The pandemic will definitely affect our economic growth more severely than the financial crisis. We may recall that the economy grew by more than 5% between 2006 and 2008. The growth subsequently fell to 3.3% before pic-king up to 4 % for 2010 and 2011. We were able to weather the storm. This time growth is projected to fall to 2.6%-2.8% from the projected 4% for 2020 but the worst case scenario projects a negative growth leading the economy into a recession. The impact will be more pronounced given the already sluggish growth of the economy; we are reeling to reach even 4% for the past eight years.

It appears that we had more room to manœuvre in 2008 than we do have now. We often talk about resilience of the economy. Over time, the degree of resilience to external shocks has diminished for a number of reasons. Suffice to state here that our key sectors are not in good shape to help us tide over a crisis. More importantly, no new sectors/industries/pillars have emerged to cushion any adverse impact on the economy in the past fifteen years.

In the wake of the pandemic, the population and economic operators are concerned about availability of products. The supply chain is severely disrupted. We are highly vulnerable to external supply shocks. It may seem ironical that this year's theme of Independence Day has been "la natir nou lavenir". We could as well say that we owe our survival to agriculture. The question of food security comes to the fore. This is another area where we need to have a proper strategy and to which we have often paid lip service.
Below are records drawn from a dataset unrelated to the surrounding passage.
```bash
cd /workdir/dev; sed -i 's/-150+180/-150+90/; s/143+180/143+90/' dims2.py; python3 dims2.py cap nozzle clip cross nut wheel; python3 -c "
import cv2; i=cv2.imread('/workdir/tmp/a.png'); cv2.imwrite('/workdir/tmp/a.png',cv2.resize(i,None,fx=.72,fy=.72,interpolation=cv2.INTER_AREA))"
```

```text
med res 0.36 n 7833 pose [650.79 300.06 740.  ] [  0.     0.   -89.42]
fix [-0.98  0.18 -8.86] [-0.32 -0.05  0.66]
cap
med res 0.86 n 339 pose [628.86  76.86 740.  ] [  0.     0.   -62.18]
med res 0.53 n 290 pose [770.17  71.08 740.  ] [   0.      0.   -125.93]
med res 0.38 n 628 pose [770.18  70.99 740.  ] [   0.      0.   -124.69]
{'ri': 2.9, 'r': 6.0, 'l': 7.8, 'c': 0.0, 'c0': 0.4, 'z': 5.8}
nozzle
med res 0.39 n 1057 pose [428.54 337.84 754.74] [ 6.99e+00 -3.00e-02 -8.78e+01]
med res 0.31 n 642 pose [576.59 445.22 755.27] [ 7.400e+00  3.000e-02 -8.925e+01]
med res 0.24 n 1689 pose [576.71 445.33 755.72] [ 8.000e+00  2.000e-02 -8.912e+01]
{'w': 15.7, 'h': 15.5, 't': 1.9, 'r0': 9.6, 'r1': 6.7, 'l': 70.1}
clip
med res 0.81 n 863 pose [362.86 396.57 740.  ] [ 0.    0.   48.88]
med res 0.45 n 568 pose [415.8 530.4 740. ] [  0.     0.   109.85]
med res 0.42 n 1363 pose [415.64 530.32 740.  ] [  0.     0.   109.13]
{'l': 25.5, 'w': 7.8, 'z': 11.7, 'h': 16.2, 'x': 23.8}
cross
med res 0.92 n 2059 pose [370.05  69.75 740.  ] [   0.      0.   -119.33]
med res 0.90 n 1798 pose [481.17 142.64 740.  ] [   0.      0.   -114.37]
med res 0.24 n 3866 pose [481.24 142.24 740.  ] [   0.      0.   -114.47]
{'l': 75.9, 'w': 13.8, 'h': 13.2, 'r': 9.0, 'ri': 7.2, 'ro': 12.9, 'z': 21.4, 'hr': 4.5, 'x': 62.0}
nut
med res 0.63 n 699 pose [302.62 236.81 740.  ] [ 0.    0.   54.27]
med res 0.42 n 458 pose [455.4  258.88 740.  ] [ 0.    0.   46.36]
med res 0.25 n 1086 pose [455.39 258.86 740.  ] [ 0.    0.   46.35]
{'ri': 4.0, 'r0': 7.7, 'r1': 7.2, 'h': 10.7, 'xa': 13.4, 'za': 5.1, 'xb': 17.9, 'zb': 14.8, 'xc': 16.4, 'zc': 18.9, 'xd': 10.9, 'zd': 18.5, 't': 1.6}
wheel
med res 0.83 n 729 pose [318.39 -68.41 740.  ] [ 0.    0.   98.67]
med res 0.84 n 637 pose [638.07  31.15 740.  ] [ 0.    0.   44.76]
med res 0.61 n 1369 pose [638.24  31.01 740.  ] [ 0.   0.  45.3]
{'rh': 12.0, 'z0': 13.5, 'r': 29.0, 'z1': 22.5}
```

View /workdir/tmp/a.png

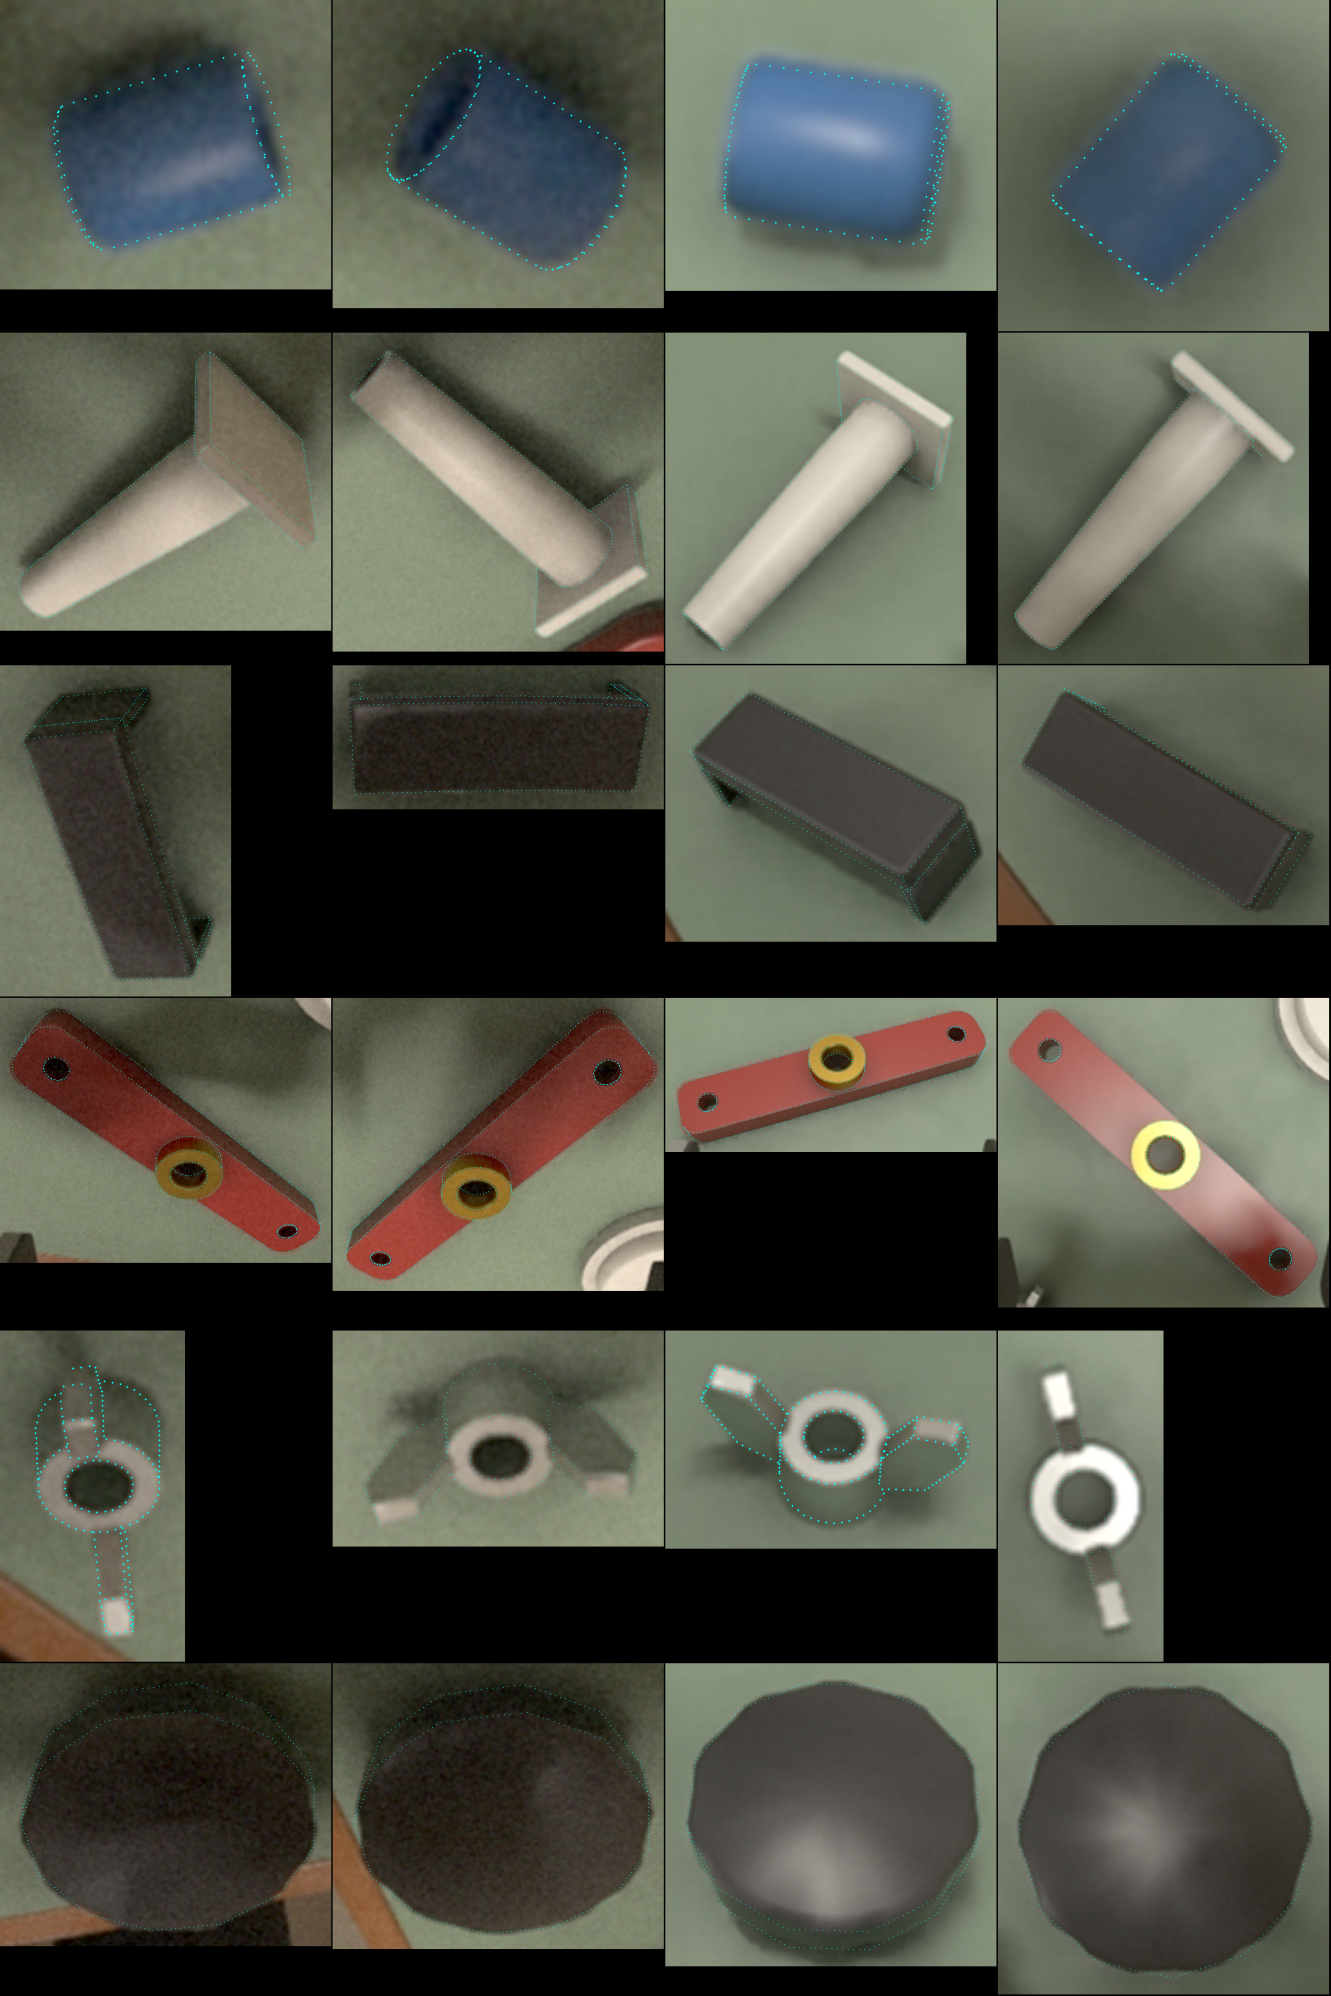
This pandemic should sound a wake-up call and provide food for thought for our long term national and sectoral strategies. Our policies should be based on long term rationale rather than meet short term expediency. Some of the measures contain the seeds of a future strategy which can be further nurtured, for example, food security strategy and SME strategy. Is it not opportune to generate a minimum of our basic needs? Should we think of SMEs only during a crisis or should it be an integrated part of our development? We should always prepare for a rainy day in our planning.